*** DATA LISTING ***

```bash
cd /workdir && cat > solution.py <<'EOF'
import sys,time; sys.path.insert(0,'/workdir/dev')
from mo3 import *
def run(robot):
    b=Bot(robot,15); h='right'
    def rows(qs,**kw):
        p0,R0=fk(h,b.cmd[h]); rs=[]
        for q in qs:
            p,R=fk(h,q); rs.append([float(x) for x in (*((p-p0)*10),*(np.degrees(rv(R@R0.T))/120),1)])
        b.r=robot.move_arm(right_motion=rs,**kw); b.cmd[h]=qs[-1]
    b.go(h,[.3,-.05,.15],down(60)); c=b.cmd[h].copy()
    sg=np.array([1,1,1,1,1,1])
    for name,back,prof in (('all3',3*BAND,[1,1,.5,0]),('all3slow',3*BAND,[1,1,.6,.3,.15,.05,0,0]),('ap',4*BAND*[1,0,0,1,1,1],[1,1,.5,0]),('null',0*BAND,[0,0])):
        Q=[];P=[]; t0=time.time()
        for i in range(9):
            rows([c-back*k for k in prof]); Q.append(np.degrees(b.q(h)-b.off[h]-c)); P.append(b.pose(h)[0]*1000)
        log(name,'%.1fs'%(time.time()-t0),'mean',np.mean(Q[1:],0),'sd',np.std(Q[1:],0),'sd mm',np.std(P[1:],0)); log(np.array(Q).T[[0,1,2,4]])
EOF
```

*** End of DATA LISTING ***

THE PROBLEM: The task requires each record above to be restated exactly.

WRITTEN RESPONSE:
```bash
cd /workdir && cat > solution.py <<'EOF'
import sys,time; sys.path.insert(0,'/workdir/dev')
from mo3 import *
def run(robot):
    b=Bot(robot,15); h='right'
    def rows(qs,**kw):
        p0,R0=fk(h,b.cmd[h]); rs=[]
        for q in qs:
            p,R=fk(h,q); rs.append([float(x) for x in (*((p-p0)*10),*(np.degrees(rv(R@R0.T))/120),1)])
        b.r=robot.move_arm(right_motion=rs,**kw); b.cmd[h]=qs[-1]
    b.go(h,[.3,-.05,.15],down(60)); c=b.cmd[h].copy()
    sg=np.array([1,1,1,1,1,1])
    for name,back,prof in (('all3',3*BAND,[1,1,.5,0]),('all3slow',3*BAND,[1,1,.6,.3,.15,.05,0,0]),('ap',4*BAND*[1,0,0,1,1,1],[1,1,.5,0]),('null',0*BAND,[0,0])):
        Q=[];P=[]; t0=time.time()
        for i in range(9):
            rows([c-back*k for k in prof]); Q.append(np.degrees(b.q(h)-b.off[h]-c)); P.append(b.pose(h)[0]*1000)
        log(name,'%.1fs'%(time.time()-t0),'mean',np.mean(Q[1:],0),'sd',np.std(Q[1:],0),'sd mm',np.std(P[1:],0)); log(np.array(Q).T[[0,1,2,4]])
EOF
```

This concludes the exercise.